Sunday, June 9, 2013

Time to say "Goodbye"

This post is going to be a tough one.

For the past nine years, I have served as the lead music teacher at Chets Creek Elementary.  During that time, I grew as an educator, became Board-Certified in the process, taught thousands of children, was blessed to have students in the All-State Chorus, LaVilla Side-by-Side and the First Coast Honors Chorus, established a Recorder Club that performed all over the city, developed budding musicians many of whom are still singing in choirs and playing in bands throughout the district, etc.

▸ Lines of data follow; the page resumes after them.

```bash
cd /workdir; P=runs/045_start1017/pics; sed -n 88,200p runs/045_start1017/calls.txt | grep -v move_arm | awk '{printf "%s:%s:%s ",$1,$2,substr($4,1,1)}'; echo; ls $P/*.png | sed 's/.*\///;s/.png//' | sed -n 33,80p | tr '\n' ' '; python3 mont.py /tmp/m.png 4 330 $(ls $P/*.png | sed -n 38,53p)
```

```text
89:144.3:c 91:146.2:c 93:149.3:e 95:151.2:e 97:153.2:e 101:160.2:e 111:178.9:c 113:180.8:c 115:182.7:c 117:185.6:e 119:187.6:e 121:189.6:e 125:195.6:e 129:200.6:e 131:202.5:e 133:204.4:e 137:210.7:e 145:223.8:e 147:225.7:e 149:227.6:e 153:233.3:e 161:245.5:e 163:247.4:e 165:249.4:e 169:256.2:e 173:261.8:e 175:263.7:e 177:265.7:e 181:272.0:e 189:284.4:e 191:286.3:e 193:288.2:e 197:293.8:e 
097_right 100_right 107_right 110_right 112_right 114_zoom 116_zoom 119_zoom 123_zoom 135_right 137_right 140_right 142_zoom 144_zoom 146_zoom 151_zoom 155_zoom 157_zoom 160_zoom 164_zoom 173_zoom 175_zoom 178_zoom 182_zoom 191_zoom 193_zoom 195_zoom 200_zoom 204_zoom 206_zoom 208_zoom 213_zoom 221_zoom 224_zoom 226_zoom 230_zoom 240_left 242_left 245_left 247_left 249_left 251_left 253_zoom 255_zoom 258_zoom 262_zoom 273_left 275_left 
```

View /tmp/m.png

The list could go on and on.  I recently found myself at a place in my career where I could have chosen to coast until retirement or finish what was started many years ago.  I chose the latter.

As a child, I grew up in Jacksonville Beach, Florida.  I attended Seabreeze Elementary, was bussed to a 6th Grade Center located in a part of town we rarely frequented during the height of integration, attended 7th-9th grades at Fletcher Junior High (now Fletcher Middle School) and 10th-12th grades at Fletcher Senior High School.  Thirty-seven years ago, I entered the chorus room at FHS and the rest is history.  While at Fletcher, I sang in the Varsity Chorus, the Madrigal Ensemble, the Pop Ensemble and was the official Student Conductor.  I was the only person at that time to have made the cut for the All-State Mixed Chorus every year that I was eligible (8th through 12th grades).  Sweet memories....

Five years ago, I was made aware by the current choral director at Fletcher that she would be retiring at the end of the 2012-13 school year.  For the next five years, I shadowed her all over the state of Florida trying to get a handle on what life is like as a choral educator at the high school level.  For the past two years, I have paid professional dues for both the Florida Elementary Music Educators' Association AND the Florida Vocal Association so I could follow their e-mails and track with them throughout the course of the school year.  I did everything I could think of to be well-prepared when the time arrived for her to retire after 35 years of service in music education.

I have no idea how many applicants applied for her position, but God chose me to take her place.  I am humbled and grateful to her for having more faith in me than I could ever have in myself.  I am thankful to my music teachers who invested time and talent into helping me become the very best I could be.  Many of them have passed on, but my heart tells me that somehow they know.  I must trust that my Daddy knows too.  He would be extremely proud of me.

I will spend the summer practicing the piano and running scales with my voice so I will be ready.  I am registered for Choral Panorama and have met with the chorus officers for next year.  I have asked a very capable high school chorus director in our county to mentor me as I walk through this first year, and he has graciously agreed to do so.  It isn't often one gets to return to their roots nearly 40 years later and relive the experience from the other side.

It's a brand new work with a new principal, a new performing arts team, a new group of students and a new teacher tool kit.  The mission is the same; the mission field has dramatically changed. As I told my current principal, "I love living on the edge!"  She smiled.  She lives on the edge much of the time herself.

I will dearly miss my principal, my team members and my colleagues at Chets Creek Elementary.  I promised at our faculty luncheon last week that I would open a FaceBook account so that we can keep in touch.  I received word today that there is a Resource Team meeting scheduled tomorrow morning at 8:30 a.m. and I will not be present.  I'm having a difficult time wrapping my brain around that one...

I leave you with a quote from a rather famous children's author.  "Don't cry because it's over; smile because it happened."  (Dr. Seuss).  As I move from one season of life into another, I would like to say "thank you" to those of you who loved, supported and encouraged me over the past nine years.  I could not have done it without you!!